CANBERRA, Feb. 1 (Xinhua) -- A team from Australia's national science agency has used artificial intelligence to make a breakthrough in Alzheimer's disease research.
Cerebral atrophy is the loss of nerve cells and the connections that help them communicate as a result of disease, infections or traumatic injury.
Its progress is measured in patients with neurodegenerative diseases including Alzheimer's via magnetic resonance imaging (MRI) but changes can be in the sub-millimeter range, making them difficult to detect.
By using advanced machine learning techniques, the CSIRO team was able to produce MRIs of brains with predefined signs of neurodegeneration in the cortex region -- the layer of the brain most affected by Alzheimer's.
"Extremely accurate methods are needed to observe these signs in brain images when they begin to appear so they can be addressed earlier rather than later," Filip Rusak, a research scientist from CSIRO's Australian e-Health Research Center, said in a media release.
"Before these findings, there was no way to conclusively determine the sensitivity of the various methods used to measure cortical thickness in Alzheimer's patients."
With the breakthrough, researchers can now test the sensitivity of methods for quantifying changes in cortical thickness down to 0.01 millimeters.

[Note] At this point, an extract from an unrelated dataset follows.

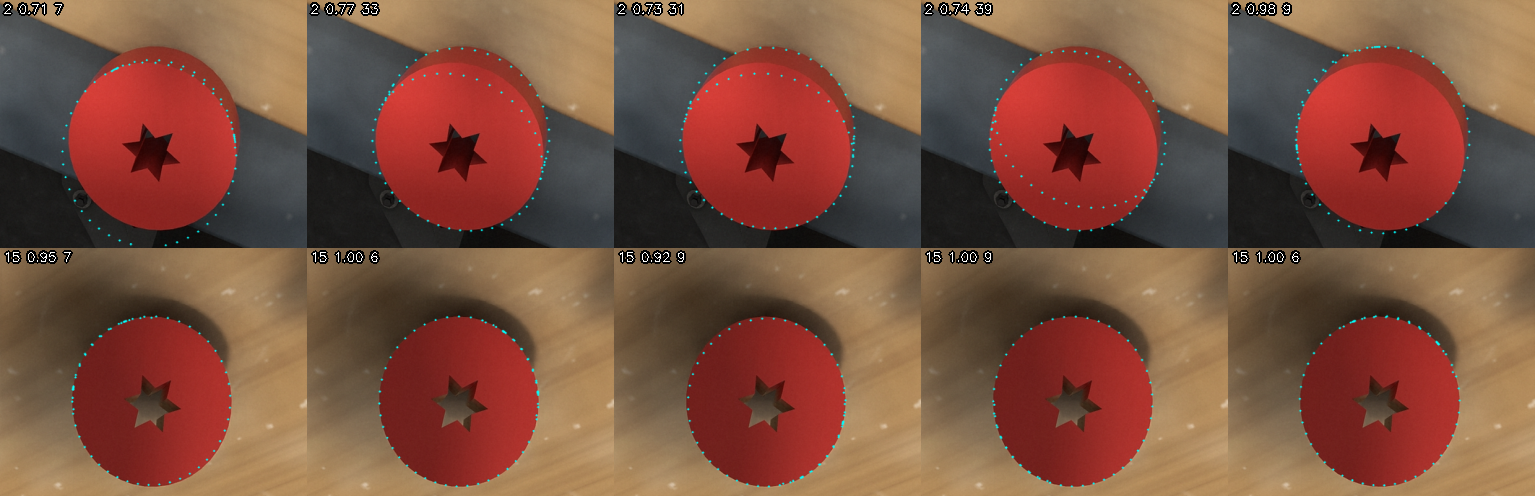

Better testing of those methods could lead to new technologies for early diagnosis of Alzheimer's and any other disease involving neurodegeneration.
The team described it as a significant step forward to better understanding dementia and other brain diseases.
"The findings will help researchers pick the right tools for the job. The right tool increases the chances of accurately assessing disease progression," Rusak said.